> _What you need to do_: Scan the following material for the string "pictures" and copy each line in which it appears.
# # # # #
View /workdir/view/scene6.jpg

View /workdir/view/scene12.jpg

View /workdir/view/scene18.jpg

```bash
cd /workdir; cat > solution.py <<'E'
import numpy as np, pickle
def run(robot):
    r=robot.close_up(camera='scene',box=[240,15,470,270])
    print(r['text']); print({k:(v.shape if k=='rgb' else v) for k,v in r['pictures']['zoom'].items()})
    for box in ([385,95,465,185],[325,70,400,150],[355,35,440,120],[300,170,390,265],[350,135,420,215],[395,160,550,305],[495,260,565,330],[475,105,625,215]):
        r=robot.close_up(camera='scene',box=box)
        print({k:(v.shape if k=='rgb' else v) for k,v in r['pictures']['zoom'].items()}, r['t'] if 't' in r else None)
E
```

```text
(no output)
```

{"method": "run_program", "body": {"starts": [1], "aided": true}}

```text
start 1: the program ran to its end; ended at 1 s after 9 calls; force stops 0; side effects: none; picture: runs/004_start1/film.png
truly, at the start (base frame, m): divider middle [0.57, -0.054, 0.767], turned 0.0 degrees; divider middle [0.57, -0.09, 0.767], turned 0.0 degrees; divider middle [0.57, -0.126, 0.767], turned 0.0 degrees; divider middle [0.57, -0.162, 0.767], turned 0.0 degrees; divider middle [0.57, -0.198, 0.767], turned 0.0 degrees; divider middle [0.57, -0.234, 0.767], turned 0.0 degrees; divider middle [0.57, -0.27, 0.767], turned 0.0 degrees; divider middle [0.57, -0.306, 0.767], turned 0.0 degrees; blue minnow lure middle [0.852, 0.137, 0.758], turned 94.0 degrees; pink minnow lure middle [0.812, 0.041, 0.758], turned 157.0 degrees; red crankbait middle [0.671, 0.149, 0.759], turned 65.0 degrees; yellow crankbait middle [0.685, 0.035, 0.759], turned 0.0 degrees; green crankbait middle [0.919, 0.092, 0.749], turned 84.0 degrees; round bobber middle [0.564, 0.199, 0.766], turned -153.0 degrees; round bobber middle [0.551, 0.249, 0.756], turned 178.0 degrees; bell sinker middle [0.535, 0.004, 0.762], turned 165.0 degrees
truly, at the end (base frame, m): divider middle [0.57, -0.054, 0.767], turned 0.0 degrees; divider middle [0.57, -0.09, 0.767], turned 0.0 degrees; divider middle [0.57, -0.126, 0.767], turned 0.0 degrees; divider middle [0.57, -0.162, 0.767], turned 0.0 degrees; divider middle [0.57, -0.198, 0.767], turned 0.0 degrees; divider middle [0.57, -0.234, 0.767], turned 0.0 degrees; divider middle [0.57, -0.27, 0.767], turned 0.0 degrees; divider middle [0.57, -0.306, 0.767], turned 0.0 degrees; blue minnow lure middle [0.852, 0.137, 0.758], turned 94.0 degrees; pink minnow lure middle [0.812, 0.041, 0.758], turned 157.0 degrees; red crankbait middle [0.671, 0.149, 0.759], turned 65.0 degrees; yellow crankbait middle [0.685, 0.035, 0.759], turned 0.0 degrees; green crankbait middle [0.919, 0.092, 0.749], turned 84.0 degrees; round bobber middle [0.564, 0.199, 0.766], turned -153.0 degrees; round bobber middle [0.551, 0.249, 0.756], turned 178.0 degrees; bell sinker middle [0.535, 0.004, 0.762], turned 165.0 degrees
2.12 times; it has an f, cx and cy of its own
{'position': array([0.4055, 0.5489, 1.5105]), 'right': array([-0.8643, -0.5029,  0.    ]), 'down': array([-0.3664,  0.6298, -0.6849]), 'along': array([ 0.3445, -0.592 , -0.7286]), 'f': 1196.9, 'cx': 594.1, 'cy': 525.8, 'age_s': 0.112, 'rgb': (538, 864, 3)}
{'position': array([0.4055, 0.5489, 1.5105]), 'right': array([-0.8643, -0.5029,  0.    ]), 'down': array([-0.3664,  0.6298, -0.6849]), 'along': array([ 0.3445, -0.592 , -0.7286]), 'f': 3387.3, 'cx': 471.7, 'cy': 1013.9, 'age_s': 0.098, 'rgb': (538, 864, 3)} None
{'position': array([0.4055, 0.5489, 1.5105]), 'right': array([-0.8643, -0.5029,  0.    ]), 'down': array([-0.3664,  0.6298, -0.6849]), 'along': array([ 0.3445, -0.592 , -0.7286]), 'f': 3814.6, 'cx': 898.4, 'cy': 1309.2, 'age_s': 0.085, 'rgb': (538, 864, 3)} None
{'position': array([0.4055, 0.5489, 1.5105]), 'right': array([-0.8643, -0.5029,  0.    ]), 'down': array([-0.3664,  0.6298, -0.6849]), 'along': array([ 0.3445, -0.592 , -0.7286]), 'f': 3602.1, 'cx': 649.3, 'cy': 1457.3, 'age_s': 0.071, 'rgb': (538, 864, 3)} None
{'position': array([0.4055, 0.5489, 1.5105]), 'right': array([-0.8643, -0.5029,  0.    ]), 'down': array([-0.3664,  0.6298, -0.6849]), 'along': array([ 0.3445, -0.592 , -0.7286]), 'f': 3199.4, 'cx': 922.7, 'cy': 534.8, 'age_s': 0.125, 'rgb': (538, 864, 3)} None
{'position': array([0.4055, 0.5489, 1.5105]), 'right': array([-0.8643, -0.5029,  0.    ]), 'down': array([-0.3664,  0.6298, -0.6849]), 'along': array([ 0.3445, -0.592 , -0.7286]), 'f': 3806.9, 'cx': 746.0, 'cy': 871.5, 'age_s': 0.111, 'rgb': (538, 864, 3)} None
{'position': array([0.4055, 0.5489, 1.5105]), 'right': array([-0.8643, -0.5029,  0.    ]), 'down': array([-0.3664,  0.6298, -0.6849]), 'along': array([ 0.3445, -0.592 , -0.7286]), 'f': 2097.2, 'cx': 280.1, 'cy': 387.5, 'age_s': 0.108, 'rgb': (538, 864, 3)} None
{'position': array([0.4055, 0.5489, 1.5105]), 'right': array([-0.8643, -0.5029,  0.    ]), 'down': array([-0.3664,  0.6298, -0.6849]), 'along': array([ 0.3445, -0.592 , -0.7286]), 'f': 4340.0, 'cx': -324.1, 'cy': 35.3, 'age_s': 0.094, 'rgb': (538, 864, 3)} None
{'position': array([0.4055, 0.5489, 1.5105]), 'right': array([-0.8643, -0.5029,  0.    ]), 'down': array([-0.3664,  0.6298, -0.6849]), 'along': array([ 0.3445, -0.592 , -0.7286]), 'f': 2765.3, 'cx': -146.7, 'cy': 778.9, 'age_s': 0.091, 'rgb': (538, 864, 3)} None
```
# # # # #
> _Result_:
    print(r['text']); print({k:(v.shape if k=='rgb' else v) for k,v in r['pictures']['zoom'].items()})
        print({k:(v.shape if k=='rgb' else v) for k,v in r['pictures']['zoom'].items()}, r['t'] if 't' in r else None)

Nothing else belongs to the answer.